20. Clause 8 of the agreement provides that unless price and expenses are fully paid machineries shall be absolute properties of the Plaintiff Board. Since the Defendant has not fully paid the legal dues under the hire purchase agreement, all the machineries are the absolute properties of the Plaintiff and title of the same remains with them. 21. In view of discussions made above, the suit is held to be maintainable. 22. The Plaintiff is entitled to the relief prayed for, for reasons discussed above. 23. Thus Issue No. 1, 5, 6, 7 & 8 are decided in favour of the Plaintiff. 24. In nutshell, the instant suit is allowed. 25. It is ordered that the Plaintiff do get a decree of Rs.7,01,274.54 p. with interest at a rate of 8% per annum from the date of institution of the suit till recovery.
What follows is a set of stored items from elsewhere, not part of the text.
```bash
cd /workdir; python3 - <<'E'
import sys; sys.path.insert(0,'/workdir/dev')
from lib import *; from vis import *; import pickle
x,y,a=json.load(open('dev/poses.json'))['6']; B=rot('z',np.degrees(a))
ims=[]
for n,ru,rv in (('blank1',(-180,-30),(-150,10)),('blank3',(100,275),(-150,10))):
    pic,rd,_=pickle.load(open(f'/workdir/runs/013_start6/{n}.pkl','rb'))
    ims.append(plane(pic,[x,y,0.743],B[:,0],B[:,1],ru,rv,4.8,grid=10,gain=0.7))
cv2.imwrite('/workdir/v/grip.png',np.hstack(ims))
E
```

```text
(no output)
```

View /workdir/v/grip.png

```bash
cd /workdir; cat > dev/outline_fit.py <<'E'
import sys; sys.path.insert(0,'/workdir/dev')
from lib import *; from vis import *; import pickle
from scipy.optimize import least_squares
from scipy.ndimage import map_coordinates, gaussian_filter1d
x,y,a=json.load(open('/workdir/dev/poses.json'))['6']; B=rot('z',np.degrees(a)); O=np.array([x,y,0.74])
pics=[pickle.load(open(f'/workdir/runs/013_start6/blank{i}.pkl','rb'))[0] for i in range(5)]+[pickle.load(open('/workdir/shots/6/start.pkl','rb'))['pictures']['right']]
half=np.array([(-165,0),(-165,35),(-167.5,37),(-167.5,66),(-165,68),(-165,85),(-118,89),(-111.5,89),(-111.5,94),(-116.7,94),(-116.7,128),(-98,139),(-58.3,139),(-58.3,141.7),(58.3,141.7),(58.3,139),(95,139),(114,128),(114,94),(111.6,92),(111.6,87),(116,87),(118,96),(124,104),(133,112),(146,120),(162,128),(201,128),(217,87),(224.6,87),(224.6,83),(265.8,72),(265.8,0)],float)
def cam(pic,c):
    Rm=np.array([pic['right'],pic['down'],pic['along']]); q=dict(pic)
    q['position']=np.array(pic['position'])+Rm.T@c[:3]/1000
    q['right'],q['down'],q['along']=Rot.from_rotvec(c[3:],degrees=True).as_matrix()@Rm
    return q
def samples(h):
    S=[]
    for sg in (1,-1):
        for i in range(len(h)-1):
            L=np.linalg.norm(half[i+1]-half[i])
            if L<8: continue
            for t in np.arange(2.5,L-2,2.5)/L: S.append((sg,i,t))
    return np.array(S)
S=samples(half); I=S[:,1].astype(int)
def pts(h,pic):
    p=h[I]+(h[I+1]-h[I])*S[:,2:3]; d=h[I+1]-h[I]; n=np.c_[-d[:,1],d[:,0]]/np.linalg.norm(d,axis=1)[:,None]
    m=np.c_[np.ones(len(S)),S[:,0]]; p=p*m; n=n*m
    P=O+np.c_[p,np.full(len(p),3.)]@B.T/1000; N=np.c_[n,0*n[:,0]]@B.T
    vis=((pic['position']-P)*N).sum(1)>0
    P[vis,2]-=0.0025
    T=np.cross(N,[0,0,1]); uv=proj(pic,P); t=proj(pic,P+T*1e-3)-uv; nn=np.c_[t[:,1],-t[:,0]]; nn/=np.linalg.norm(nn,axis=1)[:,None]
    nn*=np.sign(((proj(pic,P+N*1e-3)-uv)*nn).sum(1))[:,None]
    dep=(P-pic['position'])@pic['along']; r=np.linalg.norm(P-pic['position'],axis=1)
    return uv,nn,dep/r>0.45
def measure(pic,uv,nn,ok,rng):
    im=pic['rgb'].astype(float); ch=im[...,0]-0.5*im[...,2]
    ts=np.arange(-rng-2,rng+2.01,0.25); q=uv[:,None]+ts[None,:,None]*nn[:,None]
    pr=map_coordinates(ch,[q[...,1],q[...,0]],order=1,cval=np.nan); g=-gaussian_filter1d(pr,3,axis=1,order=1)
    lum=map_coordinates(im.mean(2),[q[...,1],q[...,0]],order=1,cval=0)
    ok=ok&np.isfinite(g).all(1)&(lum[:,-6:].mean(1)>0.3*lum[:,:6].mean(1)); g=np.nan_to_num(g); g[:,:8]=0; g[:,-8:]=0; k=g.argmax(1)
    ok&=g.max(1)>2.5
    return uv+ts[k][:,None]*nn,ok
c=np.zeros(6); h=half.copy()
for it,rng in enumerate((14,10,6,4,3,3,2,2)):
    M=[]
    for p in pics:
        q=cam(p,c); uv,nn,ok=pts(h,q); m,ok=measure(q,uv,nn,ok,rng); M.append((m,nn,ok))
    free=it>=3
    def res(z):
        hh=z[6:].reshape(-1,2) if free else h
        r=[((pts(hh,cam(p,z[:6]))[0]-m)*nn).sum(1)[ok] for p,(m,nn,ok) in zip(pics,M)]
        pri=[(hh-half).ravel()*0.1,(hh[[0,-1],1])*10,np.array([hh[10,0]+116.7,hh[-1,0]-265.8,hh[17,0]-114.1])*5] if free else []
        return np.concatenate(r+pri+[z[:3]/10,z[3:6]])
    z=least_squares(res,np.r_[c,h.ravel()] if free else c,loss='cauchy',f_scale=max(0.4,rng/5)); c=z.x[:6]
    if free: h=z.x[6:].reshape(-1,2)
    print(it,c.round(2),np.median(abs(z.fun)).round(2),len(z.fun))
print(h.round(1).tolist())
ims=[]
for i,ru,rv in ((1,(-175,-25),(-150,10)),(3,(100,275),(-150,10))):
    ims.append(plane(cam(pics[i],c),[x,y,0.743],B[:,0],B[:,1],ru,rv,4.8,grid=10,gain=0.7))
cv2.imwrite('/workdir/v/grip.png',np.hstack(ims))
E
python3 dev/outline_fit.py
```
On recovery of the amount, title of the machineries and equipments mentioned in the First Schedule of the agreement shall pass on to the Defendant. The Defendant is directed to make payment as aforesaid within sixty days from the date of drawing up the decree, otherwise, the Plaintiff will be at liberty to draw up execution proceeding for recovery of the amount. 26. In case money decree is not satisfied, the Plaintiff shall be entitled to take possession of the machineries and equipments, as mentioned in the First Schedule of the hire purchase agreement. 27. Let decree be drawn up. 28. The instant suit is disposed of with all pending applications, if any.